NHL superstar Sidney Crosby sought a chiropractor when suffering from post-concussion symptoms. He credits Dr. Ted Carrick, founder of chiropractic neurology, for saving his career.
You want a chiropractor whose study continues well beyond graduation. Extra certifications are crucial to maintaining a well-rounded practice.
4. Do You Use X-Rays?
X-rays are an important part of your diagnosis. They determine whether you have any underlying conditions causing your pain. These could be small fractures or other serious health issues.
You want a chiropractor who uses all the available tools for your treatment plan. A plan without X-rays can cause more harm.
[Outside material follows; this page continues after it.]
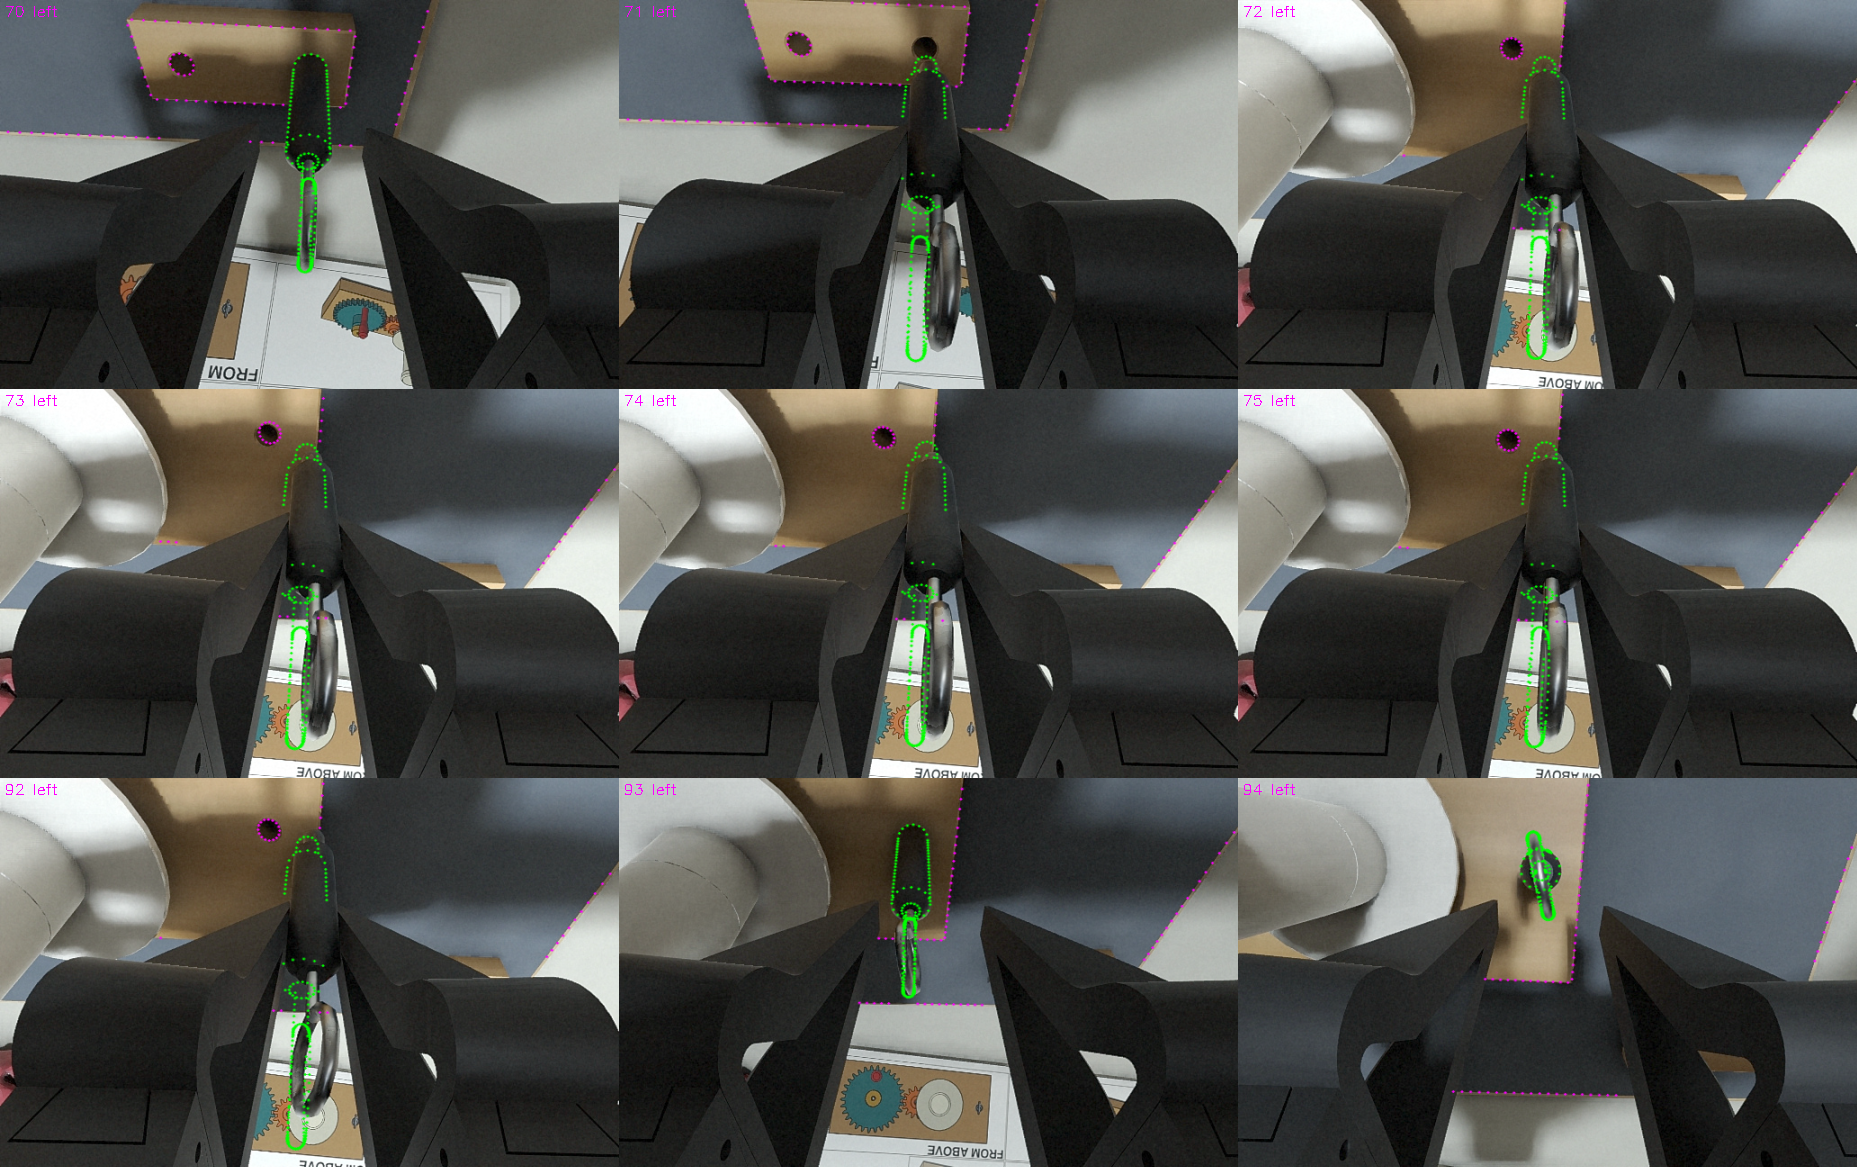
A chiropractor who doesn’t use X-rays reveals their lack of professional care. They believe in their process more than the process best suited to relieve your pain.
5. Can You Give References?
A good doctor stands behind their results. They also stand behind their professional reputation.
Any good chiropractor has at least three satisfied current patients. Ask for their names.
A professional reputation is also important. Ask for at least two professional references. Make sure to call them.
Letting someone else manipulate your body is an intimate act of trust. You have to know you’re in good hands.
6. Do You Offer Preventative Techniques?
A treatment plan that only involves the hands of a chiropractor is not cost-effective. Nor is it holistic. A good chiropractor will explain not only what you suffer from, but why.
Why you suffer is key to relieving pain. At-home treatment is vital to your plan. You need a chiropractor willing to give you a holistic pain relief strategy.
7. What’s Your Visit Criteria?
Many chiropractors operate on an open-ended visit philosophy. If you feel pain, you continue to visit.
A professional outlines a specific treatment plan. They offer real measurements of progress through treatment evaluations.
Seeking chiropractic care for pain relief shouldn’t be a lifetime commitment. Real, achievable goals meant to reduce visits should be part of any chiropractic plan.
The Best Chiropractic Care Services
Chronic neck and back pain affects every part of your life. Your work productivity suffers. Your lack of mobility hampers your leisure.
Chiropractic care services are a proven way to free yourself from this chronic pain. Ask these questions to find the right chiropractor for you.